Juglanin (Jug) is obtained from the crude extract of Polygonum aviculare, exerting suppressive activity against cancer cell progression in vitro and in vivo. Juglanin administration causes apoptosis and reactive oxygen species (ROS) in different types of cells through regulating various signaling pathways. In our study, the effects of Juglanin on non-small cell lung cancer were investigated. A significant role of Juglanin in suppressing lung cancer growth was observed. Juglanin promoted apoptosis in lung cancer cells through increasing Caspase-3 and poly ADP-ribose polymerase (PARP) cleavage, which is regulated by TNF-related apoptosis-inducing ligand/Death receptors (TRAIL/DRs) relied on p53 activation. Anti-apoptotic members Bcl-2 and Bcl-xl were reduced, and pro-apoptotic members Bax and Bad were enhanced in cells and animals receiving Juglanin. Additionally, nuclear factor-κB (NF-κB), phosphoinositide 3-kinase/protein kinase B (PI3K/AKT) and mitogen-activated protein kinases (MAPKs) activation were inhibited by Juglanin. Further, Juglanin improved ROS and induced autophagy. ROS inhibitor N-acetyl-l-cysteine (NAC) reversed apoptosis induced by Juglanin in cancer cells. The formation of autophagic vacoules and LC3/autophagy gene7 (ATG7)/Beclin1 (ATG6) over-expression were observed in juglanin-treated cells. Also, Juglanin administration to mouse xenograft models inhibited lung cancer progression. Our study demonstrated that Juglanin could be a promising candidate against human lung cancer progression.
Juglanin administration protects skin against UVB‑induced injury by reducing Nrf2‑dependent ROS generation
Int J Mol Med 2020 Jul;46(1):67-82.PMID:32377697DOI:10.3892/ijmm.2020.4589.

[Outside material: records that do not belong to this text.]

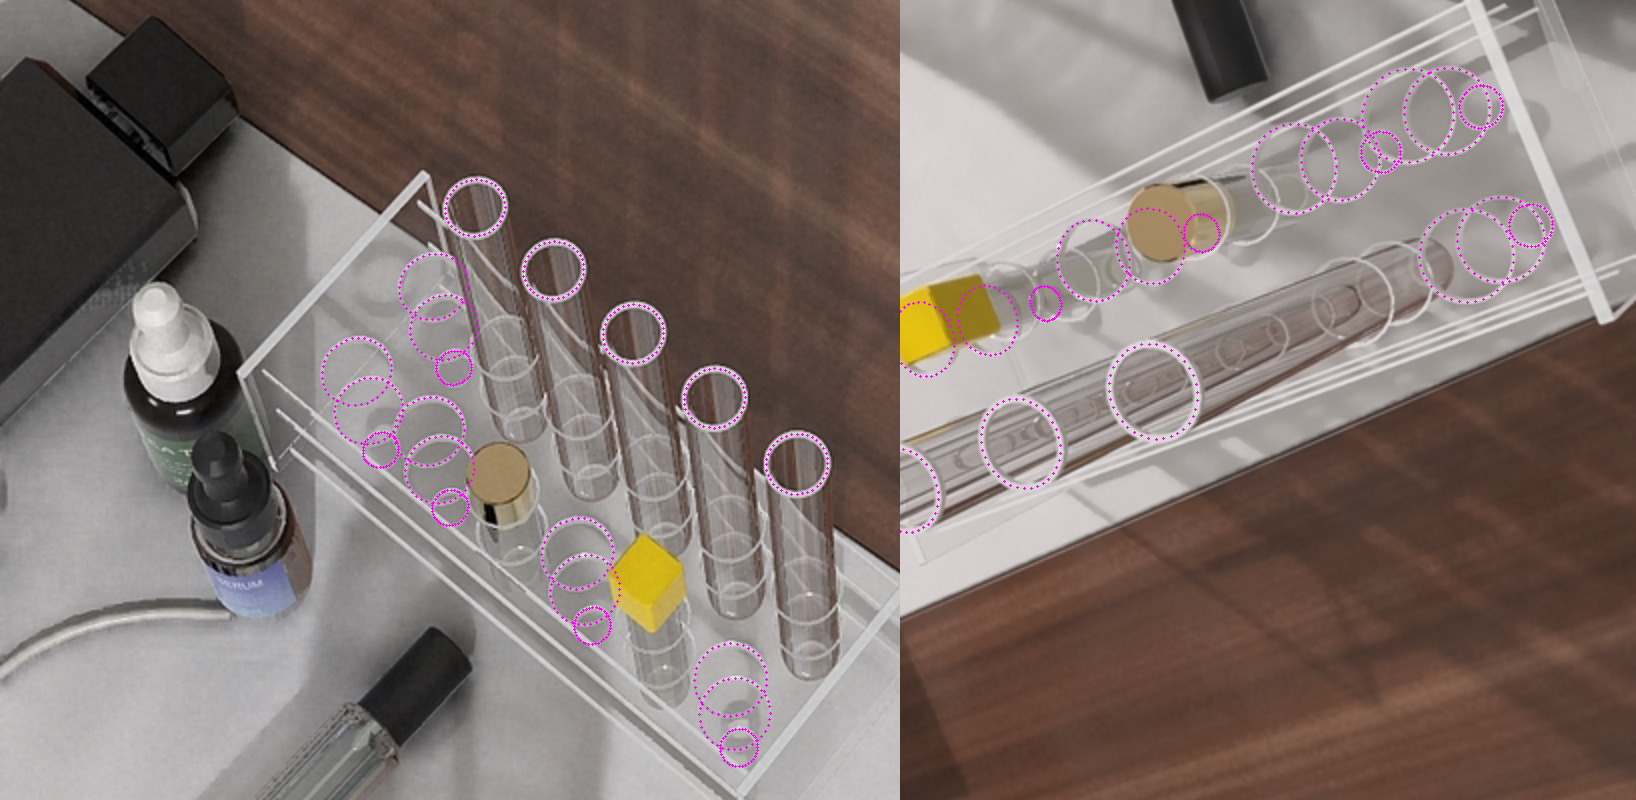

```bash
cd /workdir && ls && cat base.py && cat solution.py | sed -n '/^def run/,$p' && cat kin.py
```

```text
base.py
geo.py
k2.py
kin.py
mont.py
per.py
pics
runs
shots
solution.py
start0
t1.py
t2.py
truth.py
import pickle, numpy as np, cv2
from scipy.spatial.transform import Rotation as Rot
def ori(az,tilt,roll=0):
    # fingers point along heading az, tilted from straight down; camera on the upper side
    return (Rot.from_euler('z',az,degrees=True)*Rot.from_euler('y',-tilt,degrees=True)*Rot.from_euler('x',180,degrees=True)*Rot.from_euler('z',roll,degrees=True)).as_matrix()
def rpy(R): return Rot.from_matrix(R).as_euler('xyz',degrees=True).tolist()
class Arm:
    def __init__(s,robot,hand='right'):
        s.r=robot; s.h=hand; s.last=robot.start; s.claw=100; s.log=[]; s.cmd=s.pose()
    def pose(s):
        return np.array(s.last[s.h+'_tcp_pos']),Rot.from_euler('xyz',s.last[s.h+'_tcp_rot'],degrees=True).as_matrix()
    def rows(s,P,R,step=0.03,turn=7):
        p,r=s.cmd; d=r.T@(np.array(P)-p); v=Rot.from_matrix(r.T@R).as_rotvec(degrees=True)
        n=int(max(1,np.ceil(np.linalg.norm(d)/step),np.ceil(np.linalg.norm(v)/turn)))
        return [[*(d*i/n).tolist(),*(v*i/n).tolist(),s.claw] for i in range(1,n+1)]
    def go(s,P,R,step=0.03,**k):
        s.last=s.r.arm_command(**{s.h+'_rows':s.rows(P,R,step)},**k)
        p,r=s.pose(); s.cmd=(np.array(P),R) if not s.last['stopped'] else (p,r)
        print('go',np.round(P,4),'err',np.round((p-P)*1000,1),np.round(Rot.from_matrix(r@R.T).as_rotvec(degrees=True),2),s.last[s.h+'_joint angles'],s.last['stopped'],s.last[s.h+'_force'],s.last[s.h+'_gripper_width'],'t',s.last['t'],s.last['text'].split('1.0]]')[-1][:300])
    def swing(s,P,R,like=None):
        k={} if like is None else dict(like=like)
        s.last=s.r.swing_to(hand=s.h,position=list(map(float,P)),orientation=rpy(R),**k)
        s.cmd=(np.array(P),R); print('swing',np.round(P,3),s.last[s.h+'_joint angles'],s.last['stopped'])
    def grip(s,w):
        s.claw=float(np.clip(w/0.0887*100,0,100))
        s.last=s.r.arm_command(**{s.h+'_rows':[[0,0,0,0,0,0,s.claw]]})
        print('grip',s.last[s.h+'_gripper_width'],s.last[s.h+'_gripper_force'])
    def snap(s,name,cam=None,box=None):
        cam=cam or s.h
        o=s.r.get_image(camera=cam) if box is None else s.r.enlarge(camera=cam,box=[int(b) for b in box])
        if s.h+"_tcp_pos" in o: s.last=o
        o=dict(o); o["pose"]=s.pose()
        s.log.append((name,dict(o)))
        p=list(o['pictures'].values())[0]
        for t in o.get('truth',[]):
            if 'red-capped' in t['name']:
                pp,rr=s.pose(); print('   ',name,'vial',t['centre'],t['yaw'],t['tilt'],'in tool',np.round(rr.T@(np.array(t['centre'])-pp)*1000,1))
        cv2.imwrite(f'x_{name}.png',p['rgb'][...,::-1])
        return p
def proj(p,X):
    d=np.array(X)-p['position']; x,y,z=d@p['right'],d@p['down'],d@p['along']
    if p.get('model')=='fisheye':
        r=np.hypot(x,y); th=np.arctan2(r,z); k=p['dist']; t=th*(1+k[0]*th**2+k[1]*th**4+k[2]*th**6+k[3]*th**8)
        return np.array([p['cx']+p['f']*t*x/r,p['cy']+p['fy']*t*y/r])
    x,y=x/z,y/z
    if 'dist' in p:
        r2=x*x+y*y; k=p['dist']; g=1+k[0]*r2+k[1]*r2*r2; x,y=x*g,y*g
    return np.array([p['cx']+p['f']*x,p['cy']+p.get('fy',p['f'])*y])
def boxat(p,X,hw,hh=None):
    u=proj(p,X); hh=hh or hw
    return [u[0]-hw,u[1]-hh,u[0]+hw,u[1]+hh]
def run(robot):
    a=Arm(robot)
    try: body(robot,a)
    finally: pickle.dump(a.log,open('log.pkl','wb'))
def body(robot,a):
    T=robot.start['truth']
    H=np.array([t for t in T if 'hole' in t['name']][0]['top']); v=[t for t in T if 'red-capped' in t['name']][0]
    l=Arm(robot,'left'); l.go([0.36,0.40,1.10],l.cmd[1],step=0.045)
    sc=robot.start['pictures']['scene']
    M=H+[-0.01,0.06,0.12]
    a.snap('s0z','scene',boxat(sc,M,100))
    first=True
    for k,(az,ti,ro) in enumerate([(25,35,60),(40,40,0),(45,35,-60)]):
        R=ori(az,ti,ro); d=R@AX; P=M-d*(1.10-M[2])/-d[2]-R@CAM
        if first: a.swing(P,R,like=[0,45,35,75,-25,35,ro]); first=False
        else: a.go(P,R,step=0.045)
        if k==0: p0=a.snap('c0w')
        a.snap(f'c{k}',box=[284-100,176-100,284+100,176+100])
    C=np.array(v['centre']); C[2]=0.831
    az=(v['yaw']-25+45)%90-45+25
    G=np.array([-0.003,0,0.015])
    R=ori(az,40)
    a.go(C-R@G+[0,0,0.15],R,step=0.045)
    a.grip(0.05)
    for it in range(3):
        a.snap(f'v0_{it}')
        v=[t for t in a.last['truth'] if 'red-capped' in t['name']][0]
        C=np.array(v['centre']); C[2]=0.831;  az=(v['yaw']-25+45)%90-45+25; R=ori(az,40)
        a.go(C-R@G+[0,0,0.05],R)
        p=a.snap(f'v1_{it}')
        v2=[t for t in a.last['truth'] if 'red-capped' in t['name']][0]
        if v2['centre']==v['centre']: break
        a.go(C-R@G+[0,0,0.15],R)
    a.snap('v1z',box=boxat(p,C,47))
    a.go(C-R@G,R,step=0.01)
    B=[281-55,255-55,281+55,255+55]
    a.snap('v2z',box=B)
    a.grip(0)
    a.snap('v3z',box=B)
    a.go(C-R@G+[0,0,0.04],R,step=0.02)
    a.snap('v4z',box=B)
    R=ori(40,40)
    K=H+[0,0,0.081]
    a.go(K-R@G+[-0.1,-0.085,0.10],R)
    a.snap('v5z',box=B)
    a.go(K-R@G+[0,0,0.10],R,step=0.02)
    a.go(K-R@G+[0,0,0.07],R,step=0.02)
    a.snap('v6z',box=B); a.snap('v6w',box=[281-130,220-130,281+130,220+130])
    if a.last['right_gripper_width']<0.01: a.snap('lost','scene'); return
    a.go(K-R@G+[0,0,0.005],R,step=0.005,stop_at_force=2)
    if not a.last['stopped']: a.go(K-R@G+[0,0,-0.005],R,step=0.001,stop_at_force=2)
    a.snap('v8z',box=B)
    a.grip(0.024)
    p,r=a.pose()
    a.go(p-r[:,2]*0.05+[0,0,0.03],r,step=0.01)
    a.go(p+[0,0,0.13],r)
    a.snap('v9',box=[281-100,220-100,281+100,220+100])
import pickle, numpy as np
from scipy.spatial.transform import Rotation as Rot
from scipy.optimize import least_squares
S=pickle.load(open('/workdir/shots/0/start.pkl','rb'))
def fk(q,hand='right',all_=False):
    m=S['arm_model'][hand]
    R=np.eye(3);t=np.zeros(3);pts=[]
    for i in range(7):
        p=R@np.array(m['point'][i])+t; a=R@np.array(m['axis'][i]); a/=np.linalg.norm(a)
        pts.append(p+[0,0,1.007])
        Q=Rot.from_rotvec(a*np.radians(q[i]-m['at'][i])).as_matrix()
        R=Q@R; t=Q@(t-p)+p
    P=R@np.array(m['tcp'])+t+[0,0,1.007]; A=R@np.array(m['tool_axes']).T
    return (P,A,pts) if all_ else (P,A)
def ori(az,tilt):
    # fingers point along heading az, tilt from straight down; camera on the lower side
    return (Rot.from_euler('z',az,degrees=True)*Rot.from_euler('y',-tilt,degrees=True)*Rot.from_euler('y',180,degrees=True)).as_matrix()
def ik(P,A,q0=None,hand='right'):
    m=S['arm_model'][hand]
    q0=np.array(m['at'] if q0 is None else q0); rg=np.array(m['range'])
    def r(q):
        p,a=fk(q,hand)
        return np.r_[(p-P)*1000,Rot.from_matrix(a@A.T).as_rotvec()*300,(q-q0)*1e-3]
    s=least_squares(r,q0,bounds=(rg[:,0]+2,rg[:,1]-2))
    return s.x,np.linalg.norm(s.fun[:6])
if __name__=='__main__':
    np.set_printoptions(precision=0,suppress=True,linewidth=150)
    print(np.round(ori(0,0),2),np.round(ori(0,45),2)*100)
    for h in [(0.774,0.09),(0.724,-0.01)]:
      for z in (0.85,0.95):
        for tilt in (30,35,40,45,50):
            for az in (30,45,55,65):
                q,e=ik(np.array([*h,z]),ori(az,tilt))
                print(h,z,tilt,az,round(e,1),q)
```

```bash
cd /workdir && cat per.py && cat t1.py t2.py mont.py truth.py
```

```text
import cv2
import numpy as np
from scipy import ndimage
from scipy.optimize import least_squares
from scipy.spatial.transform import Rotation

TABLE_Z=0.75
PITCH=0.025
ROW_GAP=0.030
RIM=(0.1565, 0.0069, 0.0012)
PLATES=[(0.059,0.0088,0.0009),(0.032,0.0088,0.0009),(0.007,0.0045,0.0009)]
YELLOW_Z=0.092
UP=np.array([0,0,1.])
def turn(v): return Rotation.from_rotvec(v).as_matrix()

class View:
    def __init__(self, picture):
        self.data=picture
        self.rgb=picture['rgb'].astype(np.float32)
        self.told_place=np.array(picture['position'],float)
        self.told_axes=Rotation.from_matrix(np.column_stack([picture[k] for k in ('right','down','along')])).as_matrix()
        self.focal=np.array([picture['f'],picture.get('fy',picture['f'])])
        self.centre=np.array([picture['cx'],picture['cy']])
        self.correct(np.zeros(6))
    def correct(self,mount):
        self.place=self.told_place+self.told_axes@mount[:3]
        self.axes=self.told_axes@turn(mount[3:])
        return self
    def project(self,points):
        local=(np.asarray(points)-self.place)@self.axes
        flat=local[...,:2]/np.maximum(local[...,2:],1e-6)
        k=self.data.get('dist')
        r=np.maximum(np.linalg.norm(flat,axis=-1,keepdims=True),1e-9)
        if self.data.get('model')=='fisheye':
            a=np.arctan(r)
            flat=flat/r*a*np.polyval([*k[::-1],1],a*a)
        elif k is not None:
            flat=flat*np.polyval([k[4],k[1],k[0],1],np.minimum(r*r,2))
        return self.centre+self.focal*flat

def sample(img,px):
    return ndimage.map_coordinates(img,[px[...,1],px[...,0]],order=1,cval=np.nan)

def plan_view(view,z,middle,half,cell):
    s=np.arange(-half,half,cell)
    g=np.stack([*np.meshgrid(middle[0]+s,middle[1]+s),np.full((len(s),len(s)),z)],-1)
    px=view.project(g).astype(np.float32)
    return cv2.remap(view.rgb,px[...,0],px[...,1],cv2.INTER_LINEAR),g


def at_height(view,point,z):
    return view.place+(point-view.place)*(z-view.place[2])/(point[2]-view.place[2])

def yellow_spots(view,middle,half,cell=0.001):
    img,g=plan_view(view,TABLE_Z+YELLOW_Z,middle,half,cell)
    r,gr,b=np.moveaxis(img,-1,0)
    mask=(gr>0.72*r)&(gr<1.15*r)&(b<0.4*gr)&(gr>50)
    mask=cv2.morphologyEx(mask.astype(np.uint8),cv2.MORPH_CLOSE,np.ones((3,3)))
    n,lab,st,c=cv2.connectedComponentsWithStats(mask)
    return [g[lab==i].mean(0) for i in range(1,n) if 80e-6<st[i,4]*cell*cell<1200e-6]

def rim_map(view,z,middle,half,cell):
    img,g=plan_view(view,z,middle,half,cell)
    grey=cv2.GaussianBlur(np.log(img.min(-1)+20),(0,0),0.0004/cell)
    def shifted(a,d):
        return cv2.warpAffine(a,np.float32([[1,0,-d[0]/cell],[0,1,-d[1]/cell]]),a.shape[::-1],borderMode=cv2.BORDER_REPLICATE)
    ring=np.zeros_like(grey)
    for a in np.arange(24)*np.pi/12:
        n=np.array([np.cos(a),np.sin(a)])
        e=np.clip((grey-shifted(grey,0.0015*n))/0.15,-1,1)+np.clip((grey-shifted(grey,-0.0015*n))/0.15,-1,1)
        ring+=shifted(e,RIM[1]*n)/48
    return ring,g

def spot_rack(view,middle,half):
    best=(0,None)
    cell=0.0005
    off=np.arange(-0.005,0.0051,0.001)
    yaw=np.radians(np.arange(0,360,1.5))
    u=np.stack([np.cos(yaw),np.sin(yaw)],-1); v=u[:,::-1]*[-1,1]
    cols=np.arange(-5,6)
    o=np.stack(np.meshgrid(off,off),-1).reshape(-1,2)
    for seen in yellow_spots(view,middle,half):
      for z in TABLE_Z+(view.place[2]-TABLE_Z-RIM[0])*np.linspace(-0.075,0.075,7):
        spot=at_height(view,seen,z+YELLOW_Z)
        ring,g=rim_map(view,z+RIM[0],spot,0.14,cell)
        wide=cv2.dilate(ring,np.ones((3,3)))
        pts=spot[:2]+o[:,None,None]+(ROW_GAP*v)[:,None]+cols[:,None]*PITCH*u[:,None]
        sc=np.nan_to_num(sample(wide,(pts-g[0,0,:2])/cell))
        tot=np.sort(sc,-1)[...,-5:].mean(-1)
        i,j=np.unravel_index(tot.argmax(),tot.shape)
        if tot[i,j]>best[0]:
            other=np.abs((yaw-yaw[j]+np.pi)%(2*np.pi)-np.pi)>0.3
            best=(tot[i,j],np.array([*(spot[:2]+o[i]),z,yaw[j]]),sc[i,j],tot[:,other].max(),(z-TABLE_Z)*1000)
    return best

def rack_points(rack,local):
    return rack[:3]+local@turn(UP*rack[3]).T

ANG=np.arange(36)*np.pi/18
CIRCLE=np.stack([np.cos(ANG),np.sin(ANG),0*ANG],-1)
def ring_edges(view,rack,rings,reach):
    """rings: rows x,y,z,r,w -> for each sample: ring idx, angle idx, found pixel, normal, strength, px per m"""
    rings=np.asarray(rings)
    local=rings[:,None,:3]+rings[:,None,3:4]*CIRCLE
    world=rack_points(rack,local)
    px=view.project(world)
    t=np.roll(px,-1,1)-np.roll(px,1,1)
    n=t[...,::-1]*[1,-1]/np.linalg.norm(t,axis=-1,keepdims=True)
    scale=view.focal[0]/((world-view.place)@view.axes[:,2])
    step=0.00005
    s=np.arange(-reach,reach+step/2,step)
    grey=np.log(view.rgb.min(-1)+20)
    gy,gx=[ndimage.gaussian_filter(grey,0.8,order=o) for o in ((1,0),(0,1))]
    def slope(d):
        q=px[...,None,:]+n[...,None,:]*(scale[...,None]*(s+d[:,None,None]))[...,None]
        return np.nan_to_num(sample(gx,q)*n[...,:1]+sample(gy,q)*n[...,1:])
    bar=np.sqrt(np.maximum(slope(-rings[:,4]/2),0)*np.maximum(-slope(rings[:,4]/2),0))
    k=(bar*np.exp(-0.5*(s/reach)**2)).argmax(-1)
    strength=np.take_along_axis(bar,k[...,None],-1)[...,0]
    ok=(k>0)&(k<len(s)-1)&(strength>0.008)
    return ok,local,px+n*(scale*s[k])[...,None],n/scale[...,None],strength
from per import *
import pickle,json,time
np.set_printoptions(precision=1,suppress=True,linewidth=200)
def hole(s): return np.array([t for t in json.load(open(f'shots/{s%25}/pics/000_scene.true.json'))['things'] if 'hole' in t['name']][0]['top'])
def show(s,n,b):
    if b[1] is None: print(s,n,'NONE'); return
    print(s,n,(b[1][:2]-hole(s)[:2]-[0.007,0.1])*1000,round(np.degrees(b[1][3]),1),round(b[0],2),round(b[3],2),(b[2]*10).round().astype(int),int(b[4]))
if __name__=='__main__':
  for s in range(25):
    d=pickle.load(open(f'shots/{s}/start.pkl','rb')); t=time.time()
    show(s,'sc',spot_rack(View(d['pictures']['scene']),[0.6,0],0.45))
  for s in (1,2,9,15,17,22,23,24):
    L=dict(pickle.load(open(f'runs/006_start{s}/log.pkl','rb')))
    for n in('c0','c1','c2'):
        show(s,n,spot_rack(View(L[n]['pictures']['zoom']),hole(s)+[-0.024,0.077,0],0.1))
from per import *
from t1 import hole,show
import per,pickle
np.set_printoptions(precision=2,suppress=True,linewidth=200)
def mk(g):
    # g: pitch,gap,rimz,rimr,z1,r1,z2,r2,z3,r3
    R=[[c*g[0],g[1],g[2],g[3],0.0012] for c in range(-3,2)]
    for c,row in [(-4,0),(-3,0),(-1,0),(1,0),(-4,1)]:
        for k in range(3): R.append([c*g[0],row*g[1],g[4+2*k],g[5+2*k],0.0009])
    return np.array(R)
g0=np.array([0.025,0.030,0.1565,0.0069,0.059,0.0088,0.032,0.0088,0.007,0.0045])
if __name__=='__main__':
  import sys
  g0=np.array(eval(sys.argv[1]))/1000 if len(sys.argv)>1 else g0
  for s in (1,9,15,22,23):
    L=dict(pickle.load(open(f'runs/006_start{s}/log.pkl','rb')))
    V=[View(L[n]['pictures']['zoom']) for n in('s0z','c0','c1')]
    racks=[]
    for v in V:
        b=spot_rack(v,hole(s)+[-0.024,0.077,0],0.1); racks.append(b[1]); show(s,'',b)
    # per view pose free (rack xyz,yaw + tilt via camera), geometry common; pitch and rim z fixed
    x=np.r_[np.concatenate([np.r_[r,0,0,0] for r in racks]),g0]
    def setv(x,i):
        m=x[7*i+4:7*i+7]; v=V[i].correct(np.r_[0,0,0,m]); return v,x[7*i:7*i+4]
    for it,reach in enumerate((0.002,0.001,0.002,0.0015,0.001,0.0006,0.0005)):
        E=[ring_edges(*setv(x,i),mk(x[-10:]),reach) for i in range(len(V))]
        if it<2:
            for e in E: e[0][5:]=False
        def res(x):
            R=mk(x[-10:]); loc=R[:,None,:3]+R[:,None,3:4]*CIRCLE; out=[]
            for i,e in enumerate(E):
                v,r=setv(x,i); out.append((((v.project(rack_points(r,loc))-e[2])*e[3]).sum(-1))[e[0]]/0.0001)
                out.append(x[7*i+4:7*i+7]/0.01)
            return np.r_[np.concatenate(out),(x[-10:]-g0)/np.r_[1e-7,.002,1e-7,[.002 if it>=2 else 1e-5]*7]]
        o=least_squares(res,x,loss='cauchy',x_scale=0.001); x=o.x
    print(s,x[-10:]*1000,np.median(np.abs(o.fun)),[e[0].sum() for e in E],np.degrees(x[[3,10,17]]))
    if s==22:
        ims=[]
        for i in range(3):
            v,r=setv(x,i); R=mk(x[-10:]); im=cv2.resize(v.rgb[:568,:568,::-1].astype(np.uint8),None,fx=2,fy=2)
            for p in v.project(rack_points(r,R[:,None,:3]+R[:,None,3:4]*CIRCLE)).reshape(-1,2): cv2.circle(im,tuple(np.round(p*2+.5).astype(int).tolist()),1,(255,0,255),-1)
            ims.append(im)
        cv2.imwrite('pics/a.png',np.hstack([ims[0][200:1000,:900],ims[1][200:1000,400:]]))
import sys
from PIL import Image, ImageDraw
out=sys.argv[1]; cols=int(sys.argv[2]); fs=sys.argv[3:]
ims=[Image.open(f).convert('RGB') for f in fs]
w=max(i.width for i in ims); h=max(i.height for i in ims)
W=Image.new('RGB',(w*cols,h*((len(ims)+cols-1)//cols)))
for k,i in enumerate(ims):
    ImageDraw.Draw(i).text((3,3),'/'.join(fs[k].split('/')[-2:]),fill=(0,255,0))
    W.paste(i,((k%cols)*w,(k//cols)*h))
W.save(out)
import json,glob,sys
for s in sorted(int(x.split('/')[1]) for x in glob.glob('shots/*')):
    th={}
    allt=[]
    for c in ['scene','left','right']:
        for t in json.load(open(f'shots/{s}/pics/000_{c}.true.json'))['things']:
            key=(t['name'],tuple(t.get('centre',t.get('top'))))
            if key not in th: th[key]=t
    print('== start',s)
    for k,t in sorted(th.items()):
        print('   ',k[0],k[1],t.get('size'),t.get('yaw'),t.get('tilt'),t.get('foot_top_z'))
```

Extensive solar ultraviolet B (UVB) exposure of the skin results in inflammation and oxidative stress, which may contribute to skin cancer. Natural products have attracted attention for their role in the effective treatment of cutaneous neoplasia. Juglanin is purified from the crude extract of Polygonum aviculare, exhibiting anti‑oxidant, anti‑inflammatory and anti‑cancer activities. Jugalanin was used in the current study to investigate whether it may ameliorate UVB irradiation‑induced skin damage by reducing oxidative stress and suppressing the inflammatory response in vivo and in vitro. In the present study, hairless mice were exposed to UVB irradiation in the absence or presence of Juglanin administration for 10 weeks. The findings indicated that Juglanin inhibited UVB‑induced hyperplasia and decreased infiltration in the skin of mice. UVB exposure‑induced oxidative stress in mice and cells was inhibited by Juglanin via enhancing anti‑oxidant activity. Additionally, Juglanin markedly reduced pro‑inflammatory cytokine release, including cyclic oxidase 2, interleukin‑1β and tumor necrosis factor‑α, triggered by chronic UVB irradiation. Juglanin‑ameliorated skin damage was associated with its suppression of mitogen activated protein kinases (MAPKs), including p38, extracellular signal regulated 1/2, and c‑Jun N‑terminal kinases, as well as nuclear factor (NF)‑κB signaling pathways, which was dependent on nuclear factor‑E2‑related factor 2 (Nrf2)‑modulated reactive oxygen species generation. Taken together, these data indicate that Juglanin protected against UVB‑triggered oxidative stress and inflammatory responses by suppressing MAPK and NF‑κB activation via enhancing Nrf2 activity.